On 11/5/2011 11:46 PM, Bruce Johnson wrote:
On Nov 5, 2011, at 3:57 PM, Brandon Phelps wrote:

Can anyone point me in the right direction for keeping a connection to my 
database opened?

The script I need to write will run 24/7 executing a postgresql stored 
procedure which inserts records into the database.  The problem I think I might 
have is using a standard procedural syntax of:

Open connection
Loop
    Call stored procedure/function

...if my connection gets interrupted somewhere during the loop any subsequent 
iterations will obviously fail, so I need a way of reconnecting to the database 
should the need arise.  Basically something like this (I'm just not sure how to 
actually code this):
Why not just open a database connection, run the procedure and close it again? :

Loop
        open db
        run proc
        close db
End loop

?
If the connection is staying open long enough to get stale and be disconnected, 
then you shouldn't be running into timing issues.

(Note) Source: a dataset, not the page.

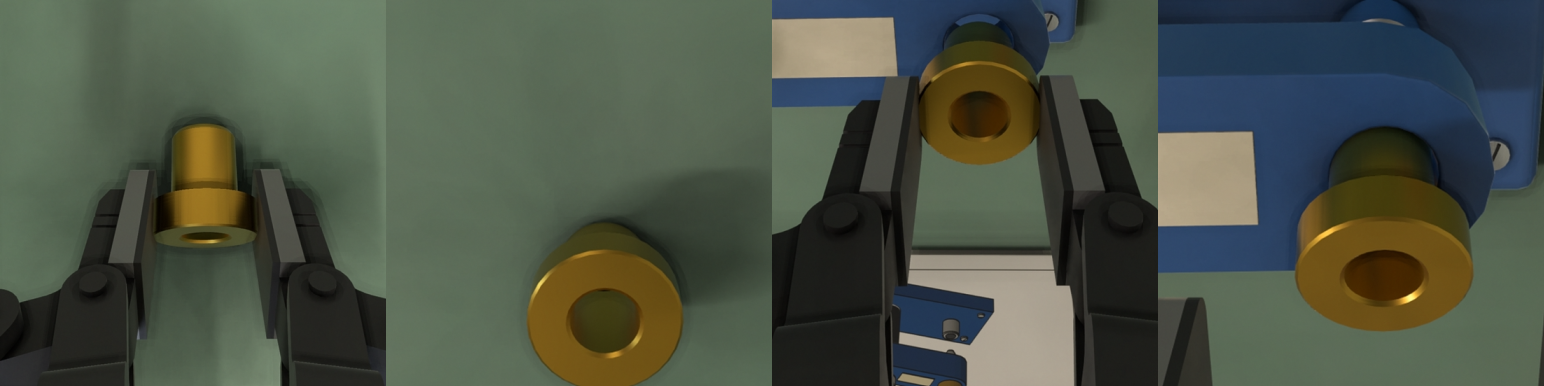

The application's loop iterates fairly fast sometimes. I didn't think it would be very efficient to keep opening and closing the connections. Here is what I ended up doing:

my $DB_host = 'myservername';
my $DB_name = 'mydbname';
my $DB_user = 'myusername';
my $DB_pass = 'mypassword';
my $DB_dsn = "dbi:Pg:database=$DB_name;host=$DB_host";

my $dbh;

sub get_database {
    if (defined($dbh) && $dbh->ping) {
        return $dbh;
    } else {
        $dbh = DBI->connect($DB_dsn, $DB_user, $DB_pass);
        return $dbh;
    }
}

sub insert_message {
    my ($field1, $field2, $field3, $field4) = @_;

    my $local_db = get_database();

$local_db->do("SELECT insert_message(" . $local_db->quote($field1) . ", " . $local_db->quote($field2) . ", " . $local_db->quote($field3) . ", " . $local_db->quote($field4) . ")");
}

# Pseudo-code:
Loop
    insert_message("data", "data", "data", "data");
End Loop


This way I don't have to re-open connections constantly. Chances are the connection will never close anyway, but now at least if I do a restart on the postgresql daemon or something I don't have to worry about things breaking on the application side.